Послышался стук ботинок по ступенькам, и через мгновение дверь распахнулась. В квартиру ворвались полицейские, скрутили клоуна и замкнули ему за спиной наручники.
Тансу поднялась с пола и отряхнулась.
— Я спросила, где Андреа.
— Это и есть Андреа…
Тансу обернулась и увидела в дверях Фабеля и Шольца. Она снова посмотрела на клоуна. Мужские черты лица. Квадратная челюсть.
— Этого не может быть…
— Может, — подтвердил Шольц. — Поэтому мы и не находили следов семени на месте убийств.
— Она убила всех этих женщин?
— Да, всех. Но первой женщиной, убитой ею, оказалась она сама. Вера Райнарц.
Они посторонились и пропустили полицейских, поднявших Андреа на ноги.
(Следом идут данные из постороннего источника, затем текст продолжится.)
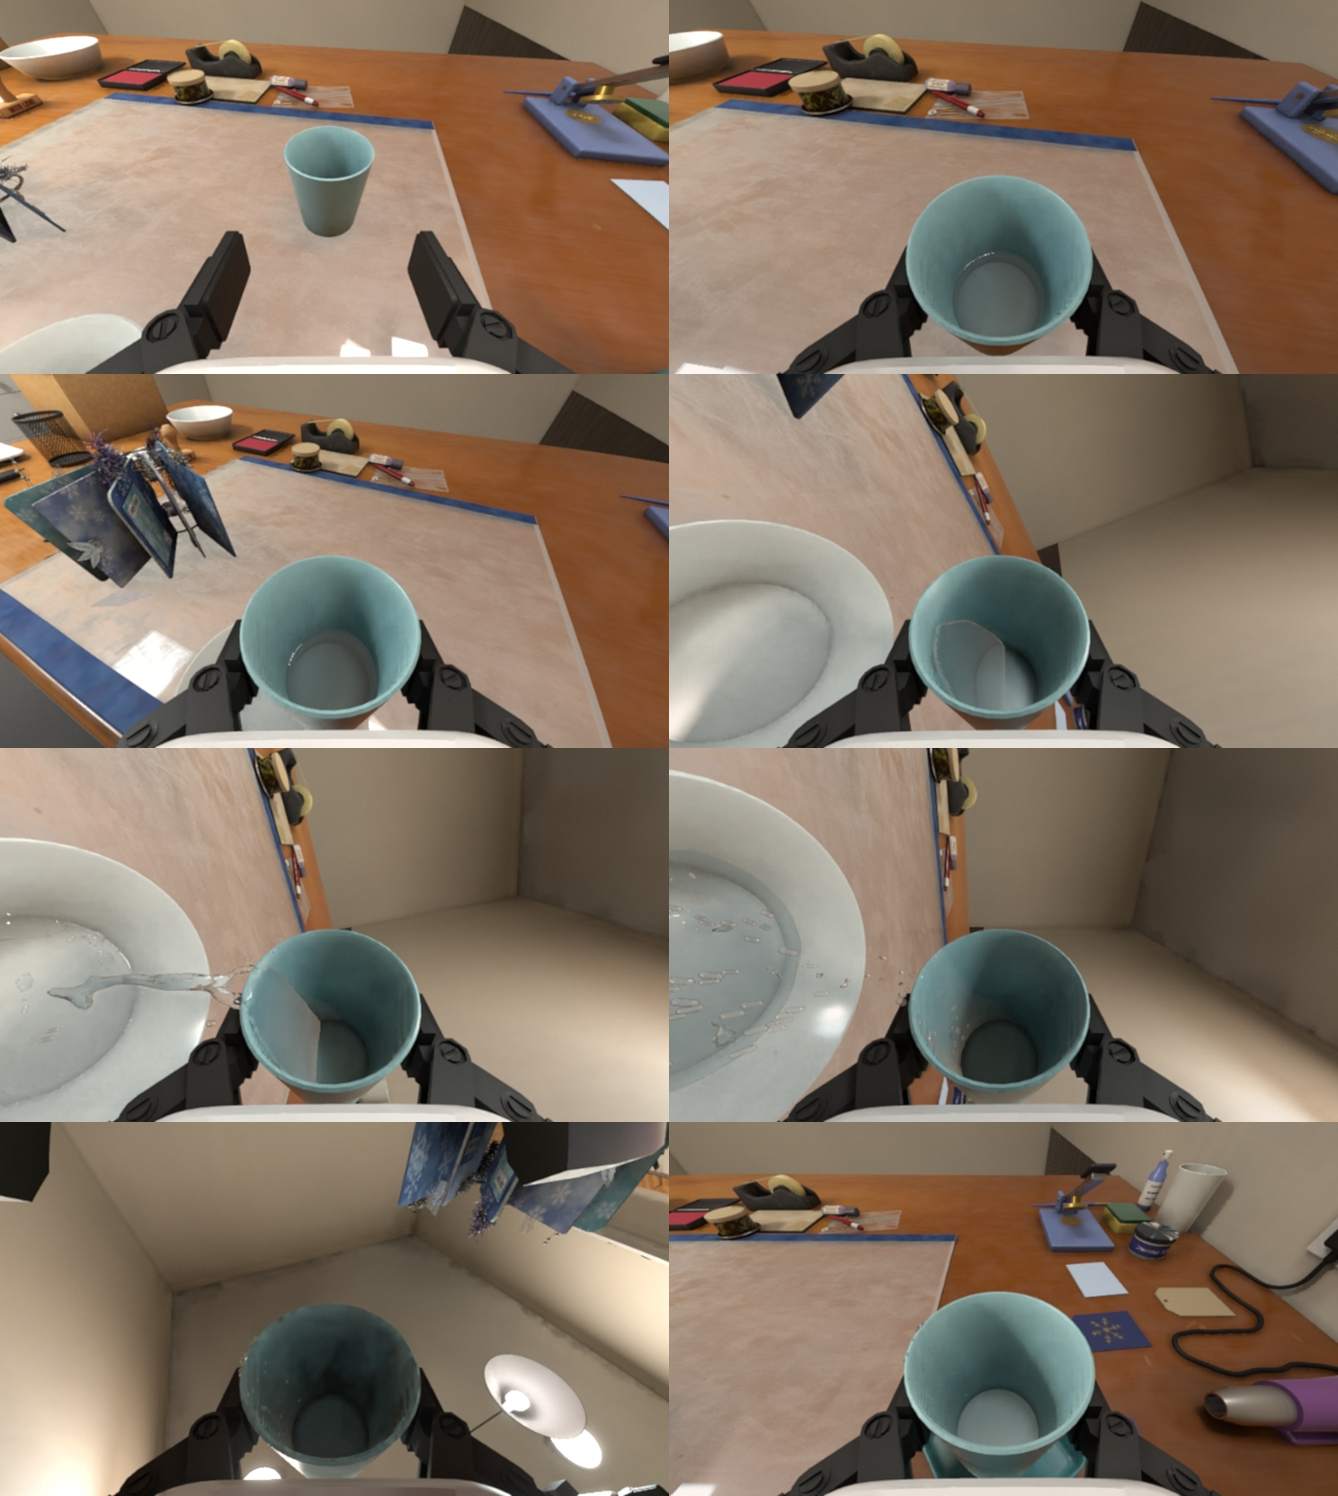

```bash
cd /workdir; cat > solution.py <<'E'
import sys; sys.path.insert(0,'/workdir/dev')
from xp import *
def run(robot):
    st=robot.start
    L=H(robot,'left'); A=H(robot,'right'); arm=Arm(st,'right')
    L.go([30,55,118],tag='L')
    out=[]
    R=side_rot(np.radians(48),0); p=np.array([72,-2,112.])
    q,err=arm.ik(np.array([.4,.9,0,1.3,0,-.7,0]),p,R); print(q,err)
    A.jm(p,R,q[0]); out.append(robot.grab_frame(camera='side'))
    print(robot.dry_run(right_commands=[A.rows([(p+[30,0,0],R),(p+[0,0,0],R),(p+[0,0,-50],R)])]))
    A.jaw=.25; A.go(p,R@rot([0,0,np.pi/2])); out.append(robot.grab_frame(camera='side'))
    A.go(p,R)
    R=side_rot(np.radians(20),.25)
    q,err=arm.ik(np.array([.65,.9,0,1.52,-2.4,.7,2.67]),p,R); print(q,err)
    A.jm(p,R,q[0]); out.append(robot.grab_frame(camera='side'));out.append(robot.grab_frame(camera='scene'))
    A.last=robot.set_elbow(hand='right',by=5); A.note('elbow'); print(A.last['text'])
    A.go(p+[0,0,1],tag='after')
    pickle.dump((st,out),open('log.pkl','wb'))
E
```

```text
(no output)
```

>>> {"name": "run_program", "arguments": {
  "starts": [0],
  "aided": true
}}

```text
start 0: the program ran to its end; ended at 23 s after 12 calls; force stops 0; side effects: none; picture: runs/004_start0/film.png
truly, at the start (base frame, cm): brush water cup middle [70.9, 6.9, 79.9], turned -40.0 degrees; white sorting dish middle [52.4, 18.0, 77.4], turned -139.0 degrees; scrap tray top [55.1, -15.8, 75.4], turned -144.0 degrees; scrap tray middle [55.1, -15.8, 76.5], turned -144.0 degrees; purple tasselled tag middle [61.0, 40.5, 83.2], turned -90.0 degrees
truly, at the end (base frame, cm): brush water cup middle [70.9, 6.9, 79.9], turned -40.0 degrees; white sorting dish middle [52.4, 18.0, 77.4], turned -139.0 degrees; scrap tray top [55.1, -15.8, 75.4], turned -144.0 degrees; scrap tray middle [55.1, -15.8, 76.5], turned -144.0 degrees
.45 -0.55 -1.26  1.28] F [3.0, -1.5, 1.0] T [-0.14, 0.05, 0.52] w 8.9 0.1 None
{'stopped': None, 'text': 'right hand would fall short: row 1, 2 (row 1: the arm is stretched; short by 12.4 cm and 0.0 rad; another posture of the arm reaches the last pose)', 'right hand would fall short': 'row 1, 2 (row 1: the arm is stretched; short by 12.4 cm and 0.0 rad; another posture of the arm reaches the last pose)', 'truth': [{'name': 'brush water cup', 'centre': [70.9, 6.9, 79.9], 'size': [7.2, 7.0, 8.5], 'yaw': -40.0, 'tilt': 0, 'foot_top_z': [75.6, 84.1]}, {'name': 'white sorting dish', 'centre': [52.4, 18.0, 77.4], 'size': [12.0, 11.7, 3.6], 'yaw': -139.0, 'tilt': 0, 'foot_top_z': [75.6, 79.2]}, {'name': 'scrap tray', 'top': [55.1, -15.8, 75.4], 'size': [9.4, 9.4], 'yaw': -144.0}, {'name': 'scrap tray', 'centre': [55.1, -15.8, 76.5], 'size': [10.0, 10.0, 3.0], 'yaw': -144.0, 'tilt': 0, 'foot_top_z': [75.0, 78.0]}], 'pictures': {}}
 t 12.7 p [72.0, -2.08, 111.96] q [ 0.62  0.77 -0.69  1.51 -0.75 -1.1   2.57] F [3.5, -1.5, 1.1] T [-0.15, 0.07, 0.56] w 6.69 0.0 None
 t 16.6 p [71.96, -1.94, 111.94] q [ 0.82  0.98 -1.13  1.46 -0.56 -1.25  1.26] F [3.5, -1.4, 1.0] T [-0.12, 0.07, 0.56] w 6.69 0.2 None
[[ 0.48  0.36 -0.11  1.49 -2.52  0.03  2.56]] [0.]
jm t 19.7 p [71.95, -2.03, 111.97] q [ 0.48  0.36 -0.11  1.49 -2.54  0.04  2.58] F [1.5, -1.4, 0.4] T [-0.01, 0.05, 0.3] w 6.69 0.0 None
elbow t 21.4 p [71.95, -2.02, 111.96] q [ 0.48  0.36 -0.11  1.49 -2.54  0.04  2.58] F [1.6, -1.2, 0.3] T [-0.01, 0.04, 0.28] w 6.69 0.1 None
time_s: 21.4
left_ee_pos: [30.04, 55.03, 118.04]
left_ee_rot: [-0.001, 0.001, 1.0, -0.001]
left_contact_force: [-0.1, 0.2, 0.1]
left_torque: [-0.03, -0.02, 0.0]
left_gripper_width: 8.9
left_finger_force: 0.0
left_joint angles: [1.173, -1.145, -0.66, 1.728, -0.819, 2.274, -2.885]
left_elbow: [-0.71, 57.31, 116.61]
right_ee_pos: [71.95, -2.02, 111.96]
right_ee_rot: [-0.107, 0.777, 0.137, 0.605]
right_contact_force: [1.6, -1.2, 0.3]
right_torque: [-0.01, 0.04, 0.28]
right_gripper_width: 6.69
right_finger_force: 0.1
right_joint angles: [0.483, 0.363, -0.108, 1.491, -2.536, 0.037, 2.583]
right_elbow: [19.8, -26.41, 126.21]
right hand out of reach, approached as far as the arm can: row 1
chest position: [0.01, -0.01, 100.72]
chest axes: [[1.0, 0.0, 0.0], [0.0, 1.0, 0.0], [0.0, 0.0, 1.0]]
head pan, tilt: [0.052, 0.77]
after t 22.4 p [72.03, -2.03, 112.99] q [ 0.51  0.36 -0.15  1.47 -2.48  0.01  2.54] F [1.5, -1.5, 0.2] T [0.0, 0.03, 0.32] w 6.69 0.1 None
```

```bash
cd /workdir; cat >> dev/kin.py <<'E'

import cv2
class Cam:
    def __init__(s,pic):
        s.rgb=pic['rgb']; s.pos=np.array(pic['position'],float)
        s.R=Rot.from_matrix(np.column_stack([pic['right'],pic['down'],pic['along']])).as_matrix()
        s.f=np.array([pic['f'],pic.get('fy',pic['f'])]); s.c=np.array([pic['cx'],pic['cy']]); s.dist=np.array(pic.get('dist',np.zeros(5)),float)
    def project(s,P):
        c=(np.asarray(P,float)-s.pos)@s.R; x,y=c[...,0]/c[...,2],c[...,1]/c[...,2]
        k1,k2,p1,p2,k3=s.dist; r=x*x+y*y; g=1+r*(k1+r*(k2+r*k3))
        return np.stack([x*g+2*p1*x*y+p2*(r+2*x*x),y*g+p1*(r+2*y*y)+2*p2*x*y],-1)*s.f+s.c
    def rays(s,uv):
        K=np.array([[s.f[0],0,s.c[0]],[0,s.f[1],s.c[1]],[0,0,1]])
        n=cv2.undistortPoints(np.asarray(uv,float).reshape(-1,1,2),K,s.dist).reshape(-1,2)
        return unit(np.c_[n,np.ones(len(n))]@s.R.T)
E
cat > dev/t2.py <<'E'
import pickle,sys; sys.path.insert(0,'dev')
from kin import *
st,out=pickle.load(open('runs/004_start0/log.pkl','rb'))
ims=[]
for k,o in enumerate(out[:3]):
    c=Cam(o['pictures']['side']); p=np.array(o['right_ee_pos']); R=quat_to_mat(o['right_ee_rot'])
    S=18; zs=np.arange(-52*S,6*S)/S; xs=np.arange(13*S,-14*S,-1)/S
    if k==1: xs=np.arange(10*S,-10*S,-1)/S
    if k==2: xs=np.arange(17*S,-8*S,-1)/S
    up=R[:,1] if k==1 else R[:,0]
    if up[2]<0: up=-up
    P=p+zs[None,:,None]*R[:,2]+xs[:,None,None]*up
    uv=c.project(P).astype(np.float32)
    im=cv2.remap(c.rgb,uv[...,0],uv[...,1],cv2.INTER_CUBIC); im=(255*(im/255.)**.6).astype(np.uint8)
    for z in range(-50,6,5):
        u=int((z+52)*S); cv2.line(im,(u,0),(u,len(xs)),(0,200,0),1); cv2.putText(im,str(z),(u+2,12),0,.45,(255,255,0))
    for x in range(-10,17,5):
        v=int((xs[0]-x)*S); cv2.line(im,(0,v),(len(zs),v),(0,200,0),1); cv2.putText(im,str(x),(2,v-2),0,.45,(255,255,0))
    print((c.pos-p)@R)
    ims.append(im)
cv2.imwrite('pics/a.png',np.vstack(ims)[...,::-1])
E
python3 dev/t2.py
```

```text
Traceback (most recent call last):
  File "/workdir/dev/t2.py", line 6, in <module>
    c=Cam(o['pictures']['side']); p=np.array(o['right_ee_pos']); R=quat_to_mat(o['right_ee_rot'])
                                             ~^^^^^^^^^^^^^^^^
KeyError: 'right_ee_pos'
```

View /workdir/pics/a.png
Та смотрела на них пустыми глазами, а на губах по-прежнему играла нарисованная на лице улыбка.
— В этом и была связь между изнасилованием и убийствами. Как я уже говорил Бенни, причина и следствие. Людеке изнасиловал ее и множественными укусами сделал жертвой своего извращения. Она ненавидела себя, вернее, Веру Райнарц в себе, и подражала нападению Людеке на нее. Но на этом не остановилась и пошла еще дальше. Она вырезала у жертв кусок плоти и съедала ее. К этому ее подтолкнула встреча с Ансгаром Хёффером.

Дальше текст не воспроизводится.